Pois bem. Posso dizer que vale a pena ter ido ao Rio nesta terça sustentar meu recurso no Tribunal mesmo tendo aguardado mais de quatro horas após a abertura da sessão devido  aos outros casos que tinham preferência na pauta e que se tornaram verdadeiras aulas de Direito e de vida. Tiveram prioridades os processos do desembargador Rogério  que, por insistência pessoal e de compromisso profissional, compareceu para julgar determinadas ações de importância para a coletividade ainda que em estado de recuperação pós-cirúrgica. Um dos processos foi o mandado de segurança de n.º 0050854-76.2012.8.19.0000, impetrado pelos sindicatos dos médicos e dos enfermeiros contra o desmonte do SUS feito pelo governo Sérgio Cabral. As entidades dos trabalhadores conseguiram ali a heroica anulação de um edital que pretende transferir serviços essenciais de saúde para ONGs...

Assim, voltei para a casa satisfeito com o resultado do meu processo de seis anos de tramitação e também com o alto nível de debate entre os magistrados que compõem a 9ª Câmara Cível do TJERJ. Pois, fugindo à mediocridade de grande parte dos colegiados julgadores deste país, observei que, neste órgão, os desembargadores costumam divergir fundamentadamente uns dos outros  na defesa do entendimento jurídico que acreditam ao invés de somente acompanharem o relator. E vi no julgamento do mandado de segurança citado uma admirável independência do Poder Executivo, contrariando ousadamente os interesses de um governo que, como se sabe, tem  sido bastante venal para a  maioria da população fluminense. E, se o Judiciário inteiro agisse assim, daria  mais gosto advogar porque veríamos resultados mais frequentes na transformação desse mundo hostil no qual vivemos.

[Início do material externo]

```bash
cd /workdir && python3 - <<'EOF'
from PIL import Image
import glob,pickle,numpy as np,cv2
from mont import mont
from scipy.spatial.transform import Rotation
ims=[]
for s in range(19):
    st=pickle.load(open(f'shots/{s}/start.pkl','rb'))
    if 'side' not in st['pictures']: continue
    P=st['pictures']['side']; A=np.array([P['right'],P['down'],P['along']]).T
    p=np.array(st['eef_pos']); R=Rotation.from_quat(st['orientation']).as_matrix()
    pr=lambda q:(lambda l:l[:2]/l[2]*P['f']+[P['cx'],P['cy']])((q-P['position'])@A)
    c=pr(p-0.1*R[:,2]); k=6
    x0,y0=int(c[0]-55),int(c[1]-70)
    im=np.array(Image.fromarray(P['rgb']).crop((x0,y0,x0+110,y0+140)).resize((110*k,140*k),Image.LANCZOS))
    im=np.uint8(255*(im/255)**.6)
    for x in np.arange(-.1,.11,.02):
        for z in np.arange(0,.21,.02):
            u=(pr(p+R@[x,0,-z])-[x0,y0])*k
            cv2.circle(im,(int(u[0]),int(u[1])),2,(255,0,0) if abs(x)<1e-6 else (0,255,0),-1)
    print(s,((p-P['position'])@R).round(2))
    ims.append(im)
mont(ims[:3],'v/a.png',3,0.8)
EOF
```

Pouco antes do julgamento, ouvi dois profissionais da saúde conversando entre si numa lanchonete. Um deles disse que "a Medicina é uma amante que requer exclusividade". Porém, pensando nesta frase, eu diria que o Direito e a busca da realização da Justiça também são. Por mais que nos deparemos com decisões boas ou más dos magistrados, o inconformismo com determinadas questões não permite que sosseguemos facilmente.

Um comentário:

  1. Já não moro mais em Nova Friburgo, mas espero que muita gente lá, que foi lesada pelas chuvas de janeiro de 2011, encham o Fórum da Comarca de processos contra a Prefeitura. Afinal, foram centenas de mortos e milhares de desabrigados. É preciso que haja Justiça! O cidadão precisa correr atrás porque o Direito não socorre quem dorme.